Local services will be a key offering from hotels to guests
Hotel guests don’t travel to a hotel simply for that pleasure. They want to experience as much of their destination as possible, and it can only be in the hotels favour if they help a guest do this. But as AccorHotels has done, it’s also a chance to profit from non-guests.
SiteMinder says: While it may not be the first thing that comes to mind when thinking of industry forecasts, it could be one of the most important. In its basic form, it allows hoteliers the ability to promote surrounding services to their guests, but also their hospitality services to non-guests. Offerings can include bouquet deliveries, yoga or other fitness classes provided on-site, food deliveries, or pay-by-the-hour car rental services. Accommodation-sharing platforms like Airbnb place a huge emphasis on local experiences. If hotels can be hosted on Airbnb, via a partnership such as the one SiteMinder and Airbnb just announced, it could significantly improve their revenue opportunities.
Environmentally conscious hotels will have an increasing advantage
As travellers increasingly look to derive meaning from their travel, spending money on hotels that are aware of, and support, the local environment is seen as one avenue to do this. Even back in 2014 this was apparent in the attitudes of travellers, who were willing to pay more for a sustainable hotel.

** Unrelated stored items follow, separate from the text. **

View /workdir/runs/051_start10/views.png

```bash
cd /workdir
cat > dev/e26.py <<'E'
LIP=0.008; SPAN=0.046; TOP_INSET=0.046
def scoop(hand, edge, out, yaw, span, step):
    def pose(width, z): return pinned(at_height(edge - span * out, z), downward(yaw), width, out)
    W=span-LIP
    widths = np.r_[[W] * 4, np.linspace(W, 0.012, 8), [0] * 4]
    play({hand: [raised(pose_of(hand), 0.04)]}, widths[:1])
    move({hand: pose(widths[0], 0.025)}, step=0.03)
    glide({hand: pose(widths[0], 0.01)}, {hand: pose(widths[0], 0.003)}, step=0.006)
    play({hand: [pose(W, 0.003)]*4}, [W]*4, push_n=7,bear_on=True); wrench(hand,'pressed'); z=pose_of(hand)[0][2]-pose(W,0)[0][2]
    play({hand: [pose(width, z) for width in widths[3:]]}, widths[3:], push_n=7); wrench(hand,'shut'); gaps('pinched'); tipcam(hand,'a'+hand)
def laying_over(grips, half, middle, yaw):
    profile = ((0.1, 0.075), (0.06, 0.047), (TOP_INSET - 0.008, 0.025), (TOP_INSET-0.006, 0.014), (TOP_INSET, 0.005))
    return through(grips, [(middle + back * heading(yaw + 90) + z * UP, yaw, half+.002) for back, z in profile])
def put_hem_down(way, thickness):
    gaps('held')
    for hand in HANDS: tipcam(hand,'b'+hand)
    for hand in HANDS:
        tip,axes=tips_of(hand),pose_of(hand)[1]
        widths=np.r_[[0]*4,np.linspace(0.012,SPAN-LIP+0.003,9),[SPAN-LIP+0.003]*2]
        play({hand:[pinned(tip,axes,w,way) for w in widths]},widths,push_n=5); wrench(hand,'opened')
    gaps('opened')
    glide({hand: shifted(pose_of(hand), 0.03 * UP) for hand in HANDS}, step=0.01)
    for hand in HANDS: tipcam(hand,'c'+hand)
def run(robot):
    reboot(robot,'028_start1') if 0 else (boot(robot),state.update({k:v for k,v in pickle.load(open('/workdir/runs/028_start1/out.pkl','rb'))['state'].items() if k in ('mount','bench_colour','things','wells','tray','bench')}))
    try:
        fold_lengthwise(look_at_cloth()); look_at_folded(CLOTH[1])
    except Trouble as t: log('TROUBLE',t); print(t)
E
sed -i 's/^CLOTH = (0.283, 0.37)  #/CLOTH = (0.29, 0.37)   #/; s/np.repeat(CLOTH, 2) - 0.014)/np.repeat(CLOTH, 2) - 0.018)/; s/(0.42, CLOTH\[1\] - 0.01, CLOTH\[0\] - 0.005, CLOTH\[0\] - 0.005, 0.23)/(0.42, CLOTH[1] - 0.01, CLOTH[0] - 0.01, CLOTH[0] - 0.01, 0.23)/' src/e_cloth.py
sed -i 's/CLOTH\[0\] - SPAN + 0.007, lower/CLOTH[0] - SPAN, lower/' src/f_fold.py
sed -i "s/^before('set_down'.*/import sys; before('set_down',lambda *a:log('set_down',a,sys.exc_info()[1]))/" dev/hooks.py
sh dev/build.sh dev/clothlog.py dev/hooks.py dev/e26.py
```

SiteMinder says: There’s no doubting the increasing awareness around environmentalism among travellers. More than ever, eco-conscious travellers are searching for authentic experiences that leave a positive impact on the surrounding area, rather than a negative one. It’s going to be a lasting demand from global travellers so hotels should make efforts to improve their sustainability, for the benefit of the environment and their guests’ peace of mind.